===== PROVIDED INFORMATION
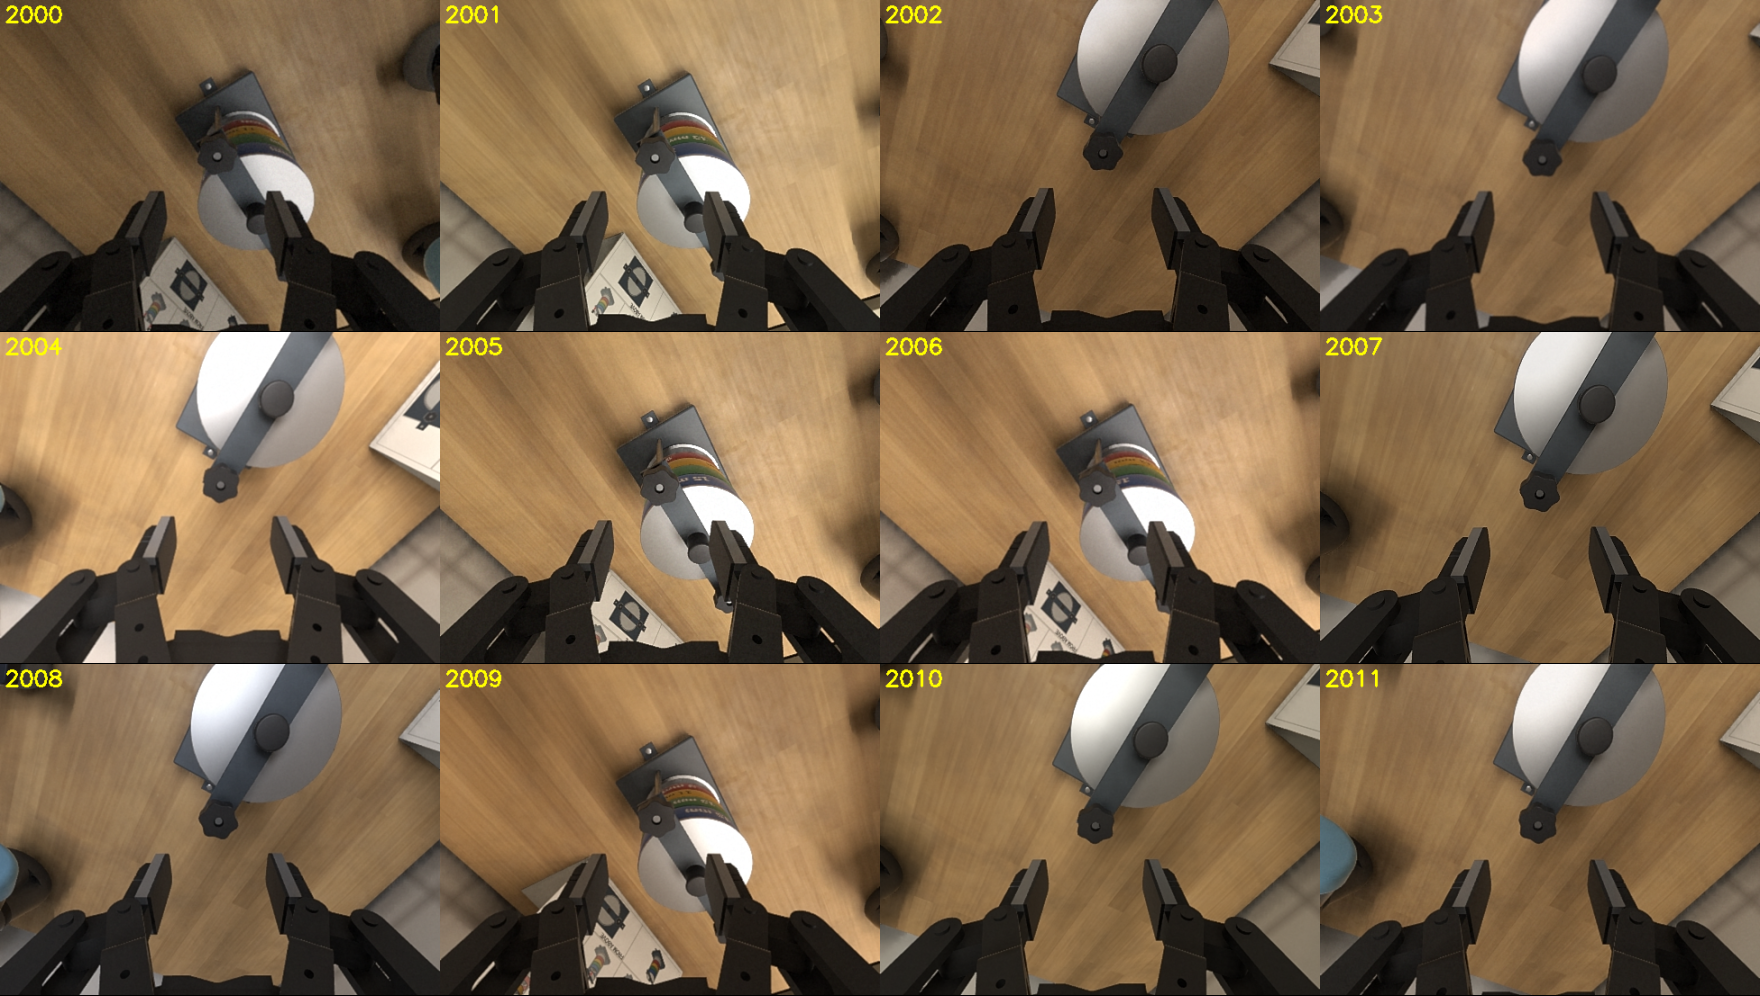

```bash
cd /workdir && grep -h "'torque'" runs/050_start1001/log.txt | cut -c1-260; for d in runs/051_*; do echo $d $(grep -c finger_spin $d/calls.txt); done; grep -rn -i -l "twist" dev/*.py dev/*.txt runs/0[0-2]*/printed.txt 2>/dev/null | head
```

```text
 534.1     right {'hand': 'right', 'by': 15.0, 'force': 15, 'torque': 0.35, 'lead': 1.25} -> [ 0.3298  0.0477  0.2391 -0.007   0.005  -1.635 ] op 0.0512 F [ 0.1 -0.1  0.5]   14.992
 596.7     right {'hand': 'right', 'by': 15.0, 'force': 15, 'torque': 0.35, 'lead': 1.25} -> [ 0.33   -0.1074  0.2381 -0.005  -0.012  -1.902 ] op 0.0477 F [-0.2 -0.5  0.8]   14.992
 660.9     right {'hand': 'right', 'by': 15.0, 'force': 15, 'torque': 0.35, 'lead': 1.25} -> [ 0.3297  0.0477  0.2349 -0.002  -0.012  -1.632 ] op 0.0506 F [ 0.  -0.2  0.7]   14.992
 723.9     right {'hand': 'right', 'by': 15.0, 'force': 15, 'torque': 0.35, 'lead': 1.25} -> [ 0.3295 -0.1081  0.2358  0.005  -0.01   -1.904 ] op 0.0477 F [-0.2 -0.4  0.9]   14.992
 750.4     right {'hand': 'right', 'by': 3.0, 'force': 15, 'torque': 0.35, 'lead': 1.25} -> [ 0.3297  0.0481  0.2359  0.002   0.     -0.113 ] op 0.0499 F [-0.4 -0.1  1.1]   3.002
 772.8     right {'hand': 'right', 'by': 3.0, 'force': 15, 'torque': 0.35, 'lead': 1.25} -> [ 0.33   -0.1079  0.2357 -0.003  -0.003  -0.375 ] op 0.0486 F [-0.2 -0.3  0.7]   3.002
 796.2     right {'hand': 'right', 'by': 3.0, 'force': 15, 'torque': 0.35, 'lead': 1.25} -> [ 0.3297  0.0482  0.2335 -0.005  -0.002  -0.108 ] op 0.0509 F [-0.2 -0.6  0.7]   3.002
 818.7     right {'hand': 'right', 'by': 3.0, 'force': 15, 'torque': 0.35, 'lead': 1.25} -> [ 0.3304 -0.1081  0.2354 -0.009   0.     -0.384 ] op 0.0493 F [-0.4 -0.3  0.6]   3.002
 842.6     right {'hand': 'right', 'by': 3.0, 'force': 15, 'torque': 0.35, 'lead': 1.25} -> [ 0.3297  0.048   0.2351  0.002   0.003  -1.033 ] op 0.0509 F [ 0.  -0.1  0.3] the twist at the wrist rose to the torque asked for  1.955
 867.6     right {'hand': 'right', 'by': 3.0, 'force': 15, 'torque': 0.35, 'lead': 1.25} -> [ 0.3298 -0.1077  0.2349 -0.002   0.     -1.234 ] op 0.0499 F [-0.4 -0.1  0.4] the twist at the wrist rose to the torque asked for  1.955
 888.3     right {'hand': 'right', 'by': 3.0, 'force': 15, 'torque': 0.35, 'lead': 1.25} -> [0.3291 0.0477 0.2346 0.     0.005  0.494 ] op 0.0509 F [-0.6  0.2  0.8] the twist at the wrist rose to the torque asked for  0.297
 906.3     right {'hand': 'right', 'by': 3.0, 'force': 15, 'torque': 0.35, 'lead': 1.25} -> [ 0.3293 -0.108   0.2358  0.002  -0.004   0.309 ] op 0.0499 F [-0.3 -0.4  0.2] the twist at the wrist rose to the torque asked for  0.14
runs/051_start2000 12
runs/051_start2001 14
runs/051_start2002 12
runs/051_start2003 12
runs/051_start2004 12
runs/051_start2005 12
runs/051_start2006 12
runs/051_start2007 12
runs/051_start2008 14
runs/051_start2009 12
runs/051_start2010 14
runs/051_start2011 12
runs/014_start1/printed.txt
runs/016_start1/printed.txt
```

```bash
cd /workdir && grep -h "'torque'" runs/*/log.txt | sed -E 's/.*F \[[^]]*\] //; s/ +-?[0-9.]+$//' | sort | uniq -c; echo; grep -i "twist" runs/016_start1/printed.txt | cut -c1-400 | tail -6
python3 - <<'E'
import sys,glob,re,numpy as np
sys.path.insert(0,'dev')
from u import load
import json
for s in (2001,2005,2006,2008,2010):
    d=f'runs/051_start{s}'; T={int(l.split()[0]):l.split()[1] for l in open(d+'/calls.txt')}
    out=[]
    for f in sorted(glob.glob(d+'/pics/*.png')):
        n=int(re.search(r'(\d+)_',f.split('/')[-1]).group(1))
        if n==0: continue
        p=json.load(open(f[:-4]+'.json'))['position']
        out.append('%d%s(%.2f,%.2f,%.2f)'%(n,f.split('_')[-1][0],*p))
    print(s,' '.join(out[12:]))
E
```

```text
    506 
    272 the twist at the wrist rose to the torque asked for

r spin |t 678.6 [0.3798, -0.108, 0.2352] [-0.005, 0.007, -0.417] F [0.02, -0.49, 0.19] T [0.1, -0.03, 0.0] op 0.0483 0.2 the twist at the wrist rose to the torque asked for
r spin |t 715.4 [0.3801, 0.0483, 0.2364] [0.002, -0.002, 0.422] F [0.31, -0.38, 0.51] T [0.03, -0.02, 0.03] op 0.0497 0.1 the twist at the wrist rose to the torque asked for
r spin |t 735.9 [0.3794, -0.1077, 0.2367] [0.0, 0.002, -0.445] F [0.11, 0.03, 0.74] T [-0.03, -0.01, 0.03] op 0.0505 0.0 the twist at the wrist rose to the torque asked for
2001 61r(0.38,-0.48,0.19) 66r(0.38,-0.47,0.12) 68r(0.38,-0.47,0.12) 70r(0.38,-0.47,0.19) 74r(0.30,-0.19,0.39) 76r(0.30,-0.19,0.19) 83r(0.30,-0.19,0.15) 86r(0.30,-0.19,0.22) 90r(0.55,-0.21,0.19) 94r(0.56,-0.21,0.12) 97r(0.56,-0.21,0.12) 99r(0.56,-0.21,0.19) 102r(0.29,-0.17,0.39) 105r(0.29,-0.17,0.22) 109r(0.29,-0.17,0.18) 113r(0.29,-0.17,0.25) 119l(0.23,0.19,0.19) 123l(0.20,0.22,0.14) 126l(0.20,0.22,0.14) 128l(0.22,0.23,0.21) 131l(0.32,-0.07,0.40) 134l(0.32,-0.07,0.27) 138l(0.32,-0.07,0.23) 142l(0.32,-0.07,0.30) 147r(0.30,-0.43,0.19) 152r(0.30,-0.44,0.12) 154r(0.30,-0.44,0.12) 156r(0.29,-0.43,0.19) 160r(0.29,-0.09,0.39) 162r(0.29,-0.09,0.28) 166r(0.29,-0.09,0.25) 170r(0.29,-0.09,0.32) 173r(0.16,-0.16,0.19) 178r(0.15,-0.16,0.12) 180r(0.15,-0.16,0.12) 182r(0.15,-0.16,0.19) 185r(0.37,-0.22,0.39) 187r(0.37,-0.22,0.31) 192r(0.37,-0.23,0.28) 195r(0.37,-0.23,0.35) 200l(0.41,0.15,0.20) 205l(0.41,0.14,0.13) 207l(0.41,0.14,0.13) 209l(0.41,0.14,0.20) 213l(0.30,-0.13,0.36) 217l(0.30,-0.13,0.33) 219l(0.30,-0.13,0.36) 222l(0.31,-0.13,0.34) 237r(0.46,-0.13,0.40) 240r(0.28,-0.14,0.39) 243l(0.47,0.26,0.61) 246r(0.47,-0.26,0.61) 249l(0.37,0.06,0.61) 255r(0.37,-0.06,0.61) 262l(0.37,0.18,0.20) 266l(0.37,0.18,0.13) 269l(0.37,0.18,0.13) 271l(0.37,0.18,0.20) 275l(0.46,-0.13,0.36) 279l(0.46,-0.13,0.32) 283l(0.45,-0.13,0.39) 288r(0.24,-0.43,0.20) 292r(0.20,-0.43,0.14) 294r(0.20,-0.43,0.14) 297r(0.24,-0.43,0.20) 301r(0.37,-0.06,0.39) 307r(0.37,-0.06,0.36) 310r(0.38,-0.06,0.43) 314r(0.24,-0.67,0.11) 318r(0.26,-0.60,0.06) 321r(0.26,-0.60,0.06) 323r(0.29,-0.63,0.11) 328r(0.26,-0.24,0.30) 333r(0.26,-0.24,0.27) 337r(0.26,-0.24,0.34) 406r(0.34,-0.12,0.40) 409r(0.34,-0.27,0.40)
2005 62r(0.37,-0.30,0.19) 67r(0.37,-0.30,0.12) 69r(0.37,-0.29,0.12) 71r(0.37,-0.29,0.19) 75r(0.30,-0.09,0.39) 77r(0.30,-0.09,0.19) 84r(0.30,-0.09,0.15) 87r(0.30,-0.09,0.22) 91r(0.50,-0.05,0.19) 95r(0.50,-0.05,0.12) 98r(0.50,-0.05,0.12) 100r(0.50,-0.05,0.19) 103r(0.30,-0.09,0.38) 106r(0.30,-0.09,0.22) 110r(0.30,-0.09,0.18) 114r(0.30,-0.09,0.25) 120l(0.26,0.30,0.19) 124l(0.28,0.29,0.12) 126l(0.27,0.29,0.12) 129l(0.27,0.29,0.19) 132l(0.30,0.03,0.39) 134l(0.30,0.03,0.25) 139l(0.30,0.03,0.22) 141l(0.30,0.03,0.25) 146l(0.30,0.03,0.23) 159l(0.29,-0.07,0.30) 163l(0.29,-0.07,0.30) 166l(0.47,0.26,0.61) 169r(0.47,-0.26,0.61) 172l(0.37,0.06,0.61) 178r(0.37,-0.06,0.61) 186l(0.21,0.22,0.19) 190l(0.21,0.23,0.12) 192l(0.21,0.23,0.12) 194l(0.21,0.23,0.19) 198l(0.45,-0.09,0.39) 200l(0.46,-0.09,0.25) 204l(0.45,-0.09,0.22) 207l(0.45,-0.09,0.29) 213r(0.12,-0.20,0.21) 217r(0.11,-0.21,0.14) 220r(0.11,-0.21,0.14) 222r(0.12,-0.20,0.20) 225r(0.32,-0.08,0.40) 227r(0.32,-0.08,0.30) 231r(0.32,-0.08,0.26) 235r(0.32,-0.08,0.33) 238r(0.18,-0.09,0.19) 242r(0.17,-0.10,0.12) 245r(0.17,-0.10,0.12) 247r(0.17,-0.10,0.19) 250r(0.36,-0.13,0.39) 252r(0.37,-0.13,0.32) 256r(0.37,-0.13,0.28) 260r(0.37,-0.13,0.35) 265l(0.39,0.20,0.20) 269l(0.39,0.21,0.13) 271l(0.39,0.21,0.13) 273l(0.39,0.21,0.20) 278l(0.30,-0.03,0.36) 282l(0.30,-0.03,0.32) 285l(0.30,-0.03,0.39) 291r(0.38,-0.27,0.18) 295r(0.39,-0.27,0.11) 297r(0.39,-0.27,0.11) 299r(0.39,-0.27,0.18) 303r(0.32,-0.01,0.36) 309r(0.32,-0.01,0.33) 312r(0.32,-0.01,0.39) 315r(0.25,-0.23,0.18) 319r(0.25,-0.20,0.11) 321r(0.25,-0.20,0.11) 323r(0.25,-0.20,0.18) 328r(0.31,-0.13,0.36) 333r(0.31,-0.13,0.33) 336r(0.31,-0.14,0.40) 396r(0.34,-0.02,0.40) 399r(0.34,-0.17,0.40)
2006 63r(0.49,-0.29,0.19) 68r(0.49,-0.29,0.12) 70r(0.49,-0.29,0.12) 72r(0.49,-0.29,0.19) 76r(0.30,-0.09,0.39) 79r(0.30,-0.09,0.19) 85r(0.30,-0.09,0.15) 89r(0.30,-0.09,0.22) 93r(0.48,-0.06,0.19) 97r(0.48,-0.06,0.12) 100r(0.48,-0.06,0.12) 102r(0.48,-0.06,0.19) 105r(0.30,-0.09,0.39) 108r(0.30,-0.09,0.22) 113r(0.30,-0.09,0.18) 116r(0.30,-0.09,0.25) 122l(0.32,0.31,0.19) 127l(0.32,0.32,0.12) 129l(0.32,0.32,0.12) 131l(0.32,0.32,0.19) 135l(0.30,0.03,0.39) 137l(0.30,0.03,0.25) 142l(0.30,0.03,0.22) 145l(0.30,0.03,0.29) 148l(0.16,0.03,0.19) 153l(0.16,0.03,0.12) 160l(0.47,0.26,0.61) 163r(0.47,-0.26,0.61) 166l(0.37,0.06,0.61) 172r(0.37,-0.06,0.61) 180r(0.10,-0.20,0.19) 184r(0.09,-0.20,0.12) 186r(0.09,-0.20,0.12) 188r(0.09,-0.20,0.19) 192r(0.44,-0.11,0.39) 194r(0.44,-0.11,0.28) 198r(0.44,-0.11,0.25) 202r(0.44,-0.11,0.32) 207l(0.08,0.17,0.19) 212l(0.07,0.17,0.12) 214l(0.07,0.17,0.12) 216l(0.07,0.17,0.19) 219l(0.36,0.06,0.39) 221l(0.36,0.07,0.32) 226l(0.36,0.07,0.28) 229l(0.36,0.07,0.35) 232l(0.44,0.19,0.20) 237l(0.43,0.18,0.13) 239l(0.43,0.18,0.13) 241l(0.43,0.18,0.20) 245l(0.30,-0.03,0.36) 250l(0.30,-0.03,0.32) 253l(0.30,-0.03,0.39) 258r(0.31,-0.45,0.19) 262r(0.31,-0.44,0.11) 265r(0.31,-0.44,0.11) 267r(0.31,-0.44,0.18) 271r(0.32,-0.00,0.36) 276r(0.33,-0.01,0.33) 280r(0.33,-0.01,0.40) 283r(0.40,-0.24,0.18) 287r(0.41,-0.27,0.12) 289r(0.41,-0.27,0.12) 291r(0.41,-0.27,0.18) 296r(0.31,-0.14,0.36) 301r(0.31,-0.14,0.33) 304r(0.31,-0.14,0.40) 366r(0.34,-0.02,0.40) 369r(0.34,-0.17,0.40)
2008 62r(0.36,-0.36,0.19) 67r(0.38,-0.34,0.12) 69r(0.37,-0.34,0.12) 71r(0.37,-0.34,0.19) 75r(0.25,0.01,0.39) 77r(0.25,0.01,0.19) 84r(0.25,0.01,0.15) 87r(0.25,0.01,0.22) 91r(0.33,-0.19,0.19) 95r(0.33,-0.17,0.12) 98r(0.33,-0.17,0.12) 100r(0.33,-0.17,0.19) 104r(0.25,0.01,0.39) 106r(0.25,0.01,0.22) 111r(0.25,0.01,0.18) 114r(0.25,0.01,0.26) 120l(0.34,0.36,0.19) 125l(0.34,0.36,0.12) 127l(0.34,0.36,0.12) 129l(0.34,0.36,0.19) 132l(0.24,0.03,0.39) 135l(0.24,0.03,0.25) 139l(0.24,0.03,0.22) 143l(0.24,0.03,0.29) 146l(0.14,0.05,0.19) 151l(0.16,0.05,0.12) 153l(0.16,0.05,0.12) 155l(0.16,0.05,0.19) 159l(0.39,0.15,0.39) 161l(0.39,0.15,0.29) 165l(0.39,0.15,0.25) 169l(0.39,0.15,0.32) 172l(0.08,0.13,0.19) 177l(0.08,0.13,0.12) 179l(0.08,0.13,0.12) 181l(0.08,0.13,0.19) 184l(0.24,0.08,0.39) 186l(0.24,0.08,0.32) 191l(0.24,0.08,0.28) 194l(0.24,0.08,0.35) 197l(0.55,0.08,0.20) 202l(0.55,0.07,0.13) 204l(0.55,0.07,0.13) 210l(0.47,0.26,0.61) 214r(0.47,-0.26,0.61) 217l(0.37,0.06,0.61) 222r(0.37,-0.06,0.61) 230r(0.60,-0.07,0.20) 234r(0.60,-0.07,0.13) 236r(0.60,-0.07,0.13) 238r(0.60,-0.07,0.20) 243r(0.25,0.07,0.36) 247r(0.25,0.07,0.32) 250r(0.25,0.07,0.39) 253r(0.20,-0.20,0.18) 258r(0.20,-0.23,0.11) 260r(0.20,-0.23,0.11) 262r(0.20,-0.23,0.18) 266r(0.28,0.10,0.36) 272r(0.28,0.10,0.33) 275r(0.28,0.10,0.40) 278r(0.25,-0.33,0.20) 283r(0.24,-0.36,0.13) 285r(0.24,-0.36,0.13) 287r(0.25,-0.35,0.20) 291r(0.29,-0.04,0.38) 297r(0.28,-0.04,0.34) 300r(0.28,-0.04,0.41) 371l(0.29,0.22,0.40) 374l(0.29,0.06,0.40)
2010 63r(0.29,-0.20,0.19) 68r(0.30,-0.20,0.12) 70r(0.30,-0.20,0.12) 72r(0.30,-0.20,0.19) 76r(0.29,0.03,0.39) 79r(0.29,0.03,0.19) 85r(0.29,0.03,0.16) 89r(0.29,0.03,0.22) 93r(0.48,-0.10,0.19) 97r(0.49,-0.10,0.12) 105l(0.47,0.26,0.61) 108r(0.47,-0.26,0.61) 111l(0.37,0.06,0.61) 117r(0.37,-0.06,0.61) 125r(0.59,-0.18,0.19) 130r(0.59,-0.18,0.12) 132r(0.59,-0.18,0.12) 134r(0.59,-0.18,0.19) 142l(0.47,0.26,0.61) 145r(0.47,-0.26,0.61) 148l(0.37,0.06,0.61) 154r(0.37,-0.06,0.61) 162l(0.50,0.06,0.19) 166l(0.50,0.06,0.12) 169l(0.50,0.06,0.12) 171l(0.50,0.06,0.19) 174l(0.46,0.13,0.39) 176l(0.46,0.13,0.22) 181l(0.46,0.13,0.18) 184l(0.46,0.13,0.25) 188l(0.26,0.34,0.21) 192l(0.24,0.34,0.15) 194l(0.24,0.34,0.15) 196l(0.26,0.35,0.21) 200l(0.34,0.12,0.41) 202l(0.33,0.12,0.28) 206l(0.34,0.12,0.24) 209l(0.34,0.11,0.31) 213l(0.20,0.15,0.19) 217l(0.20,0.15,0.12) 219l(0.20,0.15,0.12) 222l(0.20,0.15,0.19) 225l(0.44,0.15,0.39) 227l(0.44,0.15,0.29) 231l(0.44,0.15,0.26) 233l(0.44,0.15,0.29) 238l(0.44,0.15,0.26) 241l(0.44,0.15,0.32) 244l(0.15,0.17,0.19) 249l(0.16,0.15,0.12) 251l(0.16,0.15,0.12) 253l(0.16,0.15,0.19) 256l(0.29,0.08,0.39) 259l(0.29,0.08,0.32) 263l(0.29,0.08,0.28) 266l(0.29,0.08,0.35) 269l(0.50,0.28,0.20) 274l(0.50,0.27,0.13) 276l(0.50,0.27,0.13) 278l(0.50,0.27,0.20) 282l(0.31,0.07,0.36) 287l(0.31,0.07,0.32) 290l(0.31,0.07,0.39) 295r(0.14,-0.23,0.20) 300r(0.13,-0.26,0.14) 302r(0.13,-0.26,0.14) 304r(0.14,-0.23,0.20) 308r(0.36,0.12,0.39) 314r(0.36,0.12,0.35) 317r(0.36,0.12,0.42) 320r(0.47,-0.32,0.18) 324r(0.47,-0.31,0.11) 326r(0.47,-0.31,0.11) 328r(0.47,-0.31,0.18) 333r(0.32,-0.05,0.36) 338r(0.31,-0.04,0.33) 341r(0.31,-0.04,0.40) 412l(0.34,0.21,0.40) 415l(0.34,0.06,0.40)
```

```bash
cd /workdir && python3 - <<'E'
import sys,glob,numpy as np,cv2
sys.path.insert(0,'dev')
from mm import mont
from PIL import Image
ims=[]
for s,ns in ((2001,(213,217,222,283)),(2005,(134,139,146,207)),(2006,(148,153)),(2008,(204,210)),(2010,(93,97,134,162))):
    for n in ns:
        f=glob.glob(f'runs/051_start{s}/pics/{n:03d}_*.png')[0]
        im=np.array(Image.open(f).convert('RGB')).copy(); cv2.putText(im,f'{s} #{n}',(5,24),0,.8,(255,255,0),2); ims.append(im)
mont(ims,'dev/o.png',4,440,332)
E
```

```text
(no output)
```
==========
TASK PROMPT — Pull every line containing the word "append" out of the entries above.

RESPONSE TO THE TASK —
        out.append('%d%s(%.2f,%.2f,%.2f)'%(n,f.split('_')[-1][0],*p))
        im=np.array(Image.open(f).convert('RGB')).copy(); cv2.putText(im,f'{s} #{n}',(5,24),0,.8,(255,255,0),2); ims.append(im)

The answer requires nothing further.